И я тихо сказал ему:
— Там, среди людей, все годы вас ждет родная душа, Надежда Александровна Булай. Все годы ждет.
— Как, как? — переспросил он. — Она все годы ждет? Годы?..
— Да! Все годы!
— Как же так? Не годы, а тысячи лет прошло.
— Десятки лет, — не удержался я.
— Десятки лет? — переспросил он с необычным удивлением и беспокойством.
— Среди людей к вам очень скоро вернется ощущение реальных масштабов времени и пространства.
— Масштабы… — повторил он с горечью. — О, эти масштабы!.. Помню… читал: Гулливер долго пробыл в стране лилипутов, а когда вернулся в Лондон, все не мог привыкнуть к людям, найти свои масштабы, боялся раздавить экипажи и людей, а кучера стегали его кнутом…
Нет, я остаюсь здесь.
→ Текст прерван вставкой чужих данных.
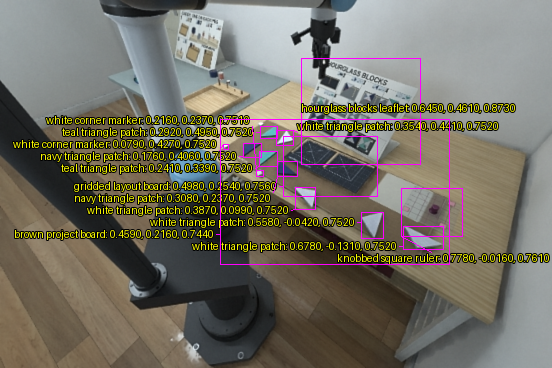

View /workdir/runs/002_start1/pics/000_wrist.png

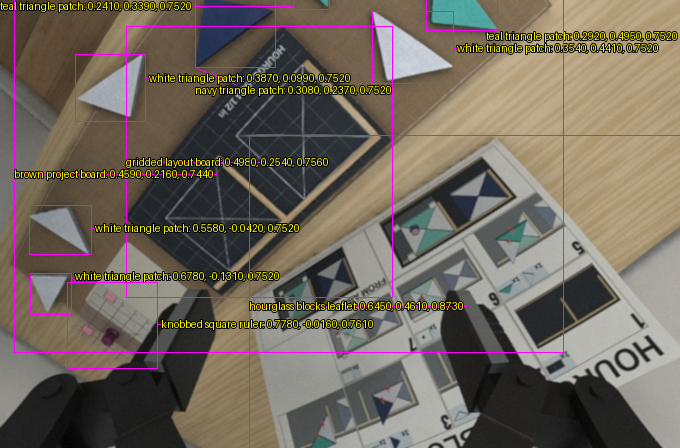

Здесь мне осталось еще жить миллиарды дыханий. Слышите? Миллиарды дыханий! Я многое открою. Буду вам об этом писать. Вы будете передавать людям мои открытия… Вы! Вы возвращайтесь! А меня… меня… здесь где-то, в этой Стране Дремучих Трав, поджидает жук могильщик. Он меня и закопает и похоронит. Довольно, прощайте!
Думчев протянул руку. На открытой ладони лежала пилюля обратного роста.
Я не принял пилюлю, отвернулся и сказал Думчеву:
— Никогда!
Убей меня, но не тронь мои чертежи.
Архимед
— Никогда! — сказал я.
Но слово это потонуло в грохоте, шуме и гуле.
Земля затряслась.
Травы-деревья заколыхались резко и сильно и пригнулись к земле. Грохот, шум и гул. Точно громы небесные приближались и нарастали.
— Люди идут! Люди! — вскричал Думчев.
— Они ищут меня! Мое внезапное исчезновение из городка привело их сюда, — успел сказать я.
Все кругом шаталось, сотрясалось. Забор, перед которым мы стояли, внезапно покосился.
Доктор Думчев протянул мне пилюлю:
— Принимайте немедленно! Вас растопчут.
За забором появились клубы дыма. Думчев хотел распахнуть бронзовые ворота. Я стал ему помогать. Наконец ворота приоткрылись. Посреди двора лежала огромная белая труба. Конец трубы горел и дымился.
— Папироса! Горящая папироса! Скорей отсюда!
— Нет, я отсюда не уйду! Никогда не уйду! — крикнул Думчев. — Мой дом построен высоко над травами. Он укрыт в дупле. Глотайте же пилюлю!
Но уже пылал забор: трескались, коробились и пропадали в огне многоцветные краски.
Все кругом застилалось дымом, пламя буйно взвивалось в вышину.
И я схватил Думчева за руку:
— Скорей! Скорей отсюда!
Он упирался:
— Нет, нет. Я сейчас потушу пламя.
Но я увлек его за собой. Не выпуская руки Думчева, я бежал с ним все дальше и дальше от пожара.
Мы пробирались сквозь чащу леса. Огонь догонял нас. Шумело пламя в травах. Скоро сквозь деревья блеснула вода — мы очутились у Великого потока. Здесь остановились. Огонь бушевал рядом в лесу.